Potts: fracture affecting one or both malleoli, inversion of ankle can break
Fracture Repair 4 Steps:
- Hematoma Forms: broken blood vessels surrounding fracture leads to mass of clotted blood at site:
- Lack of circulation –> bone cells die, swelling
- macrophages remove debris, bacteria, pathogens. while osteoclasts absorb dead cells and make the jagged site around the bone smooth for repair.
- Activate mast cells for inflammatory response: ( histamine makes blood vessels leaky and swells up.) - Fibrocartiliagous Callus Forms: fibroblasts from the periosteum invade fracture site and produce collagen fibers.
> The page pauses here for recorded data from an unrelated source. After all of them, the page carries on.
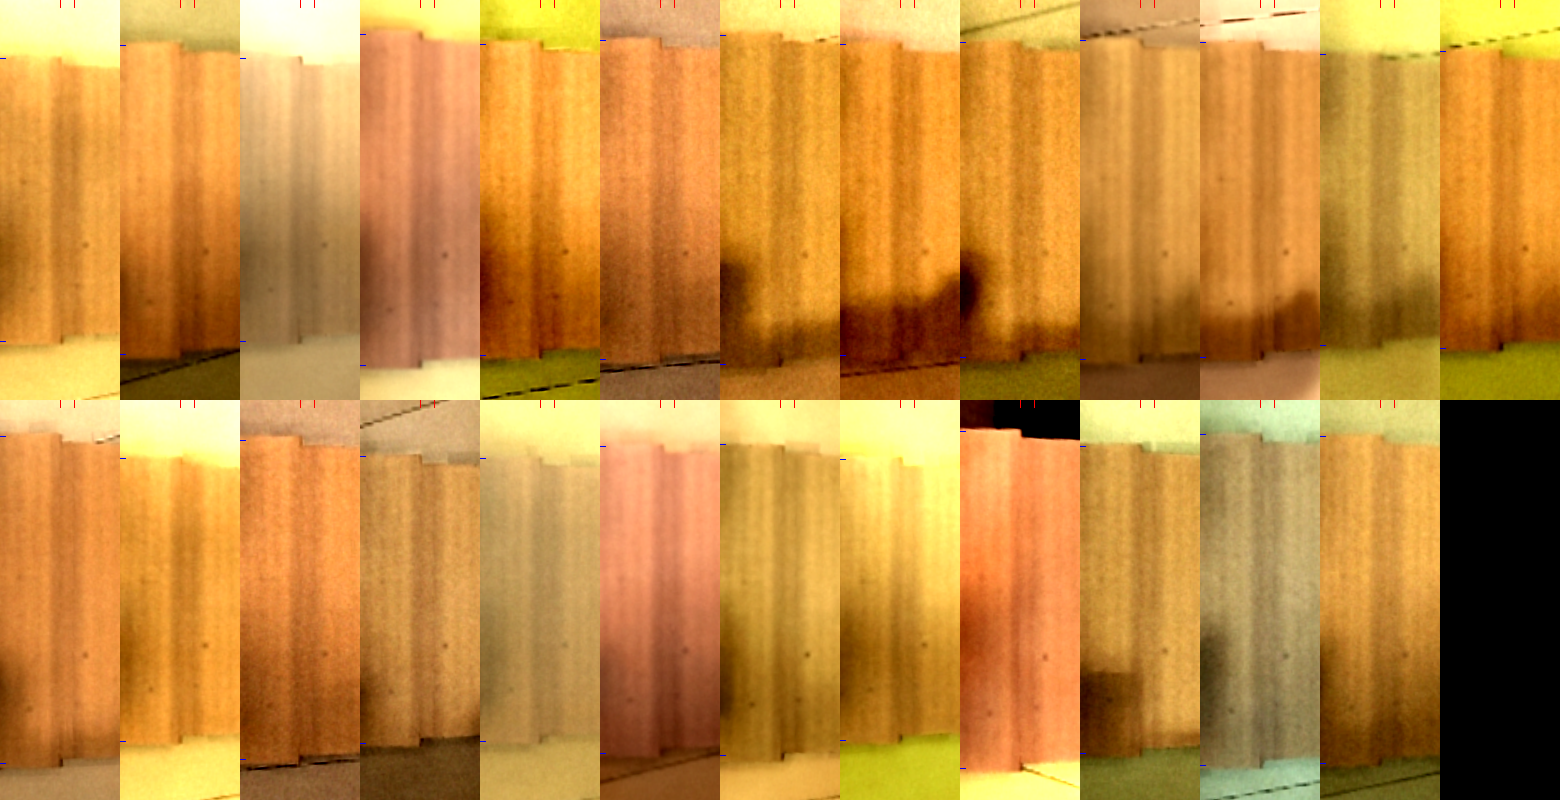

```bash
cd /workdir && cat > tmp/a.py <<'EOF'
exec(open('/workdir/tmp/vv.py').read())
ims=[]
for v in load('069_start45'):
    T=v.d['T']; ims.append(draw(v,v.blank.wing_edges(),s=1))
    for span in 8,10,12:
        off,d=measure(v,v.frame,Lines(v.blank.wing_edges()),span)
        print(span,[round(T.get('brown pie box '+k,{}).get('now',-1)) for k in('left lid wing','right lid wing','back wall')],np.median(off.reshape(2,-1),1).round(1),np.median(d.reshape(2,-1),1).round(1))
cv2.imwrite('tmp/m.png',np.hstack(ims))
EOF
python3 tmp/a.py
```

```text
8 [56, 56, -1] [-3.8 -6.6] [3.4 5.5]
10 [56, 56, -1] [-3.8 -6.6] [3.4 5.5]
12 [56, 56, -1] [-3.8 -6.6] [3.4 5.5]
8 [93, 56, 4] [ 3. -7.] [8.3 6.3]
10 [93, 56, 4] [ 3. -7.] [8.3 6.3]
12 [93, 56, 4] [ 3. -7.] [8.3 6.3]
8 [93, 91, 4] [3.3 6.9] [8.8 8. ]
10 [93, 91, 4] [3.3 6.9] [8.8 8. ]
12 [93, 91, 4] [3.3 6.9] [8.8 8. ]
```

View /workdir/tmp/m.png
- Mesenchymal cells from periosteum develop into chondroblast and produce fibrocartilage.
- Callus is mass of repair tissue containing fibers and bridges fracture gap. - Boney Callus Formation 3-4 months: In areas of healthy bone , osteogenic cells develop into osteoblasts and start producing spongey bone trabeculae.
- Osteoblasts secrete ostoid, becomes calcified forming trabeculae (spongey bone)
- The trabeculae helps to join the living and dead fragments and the fibrocartilage is converted to spongey bone. - Bone Remodelling: Dead portions of fragments are reabsorbed via osteoclasts and compact bone replaces spongey bone around the periphery of fracture.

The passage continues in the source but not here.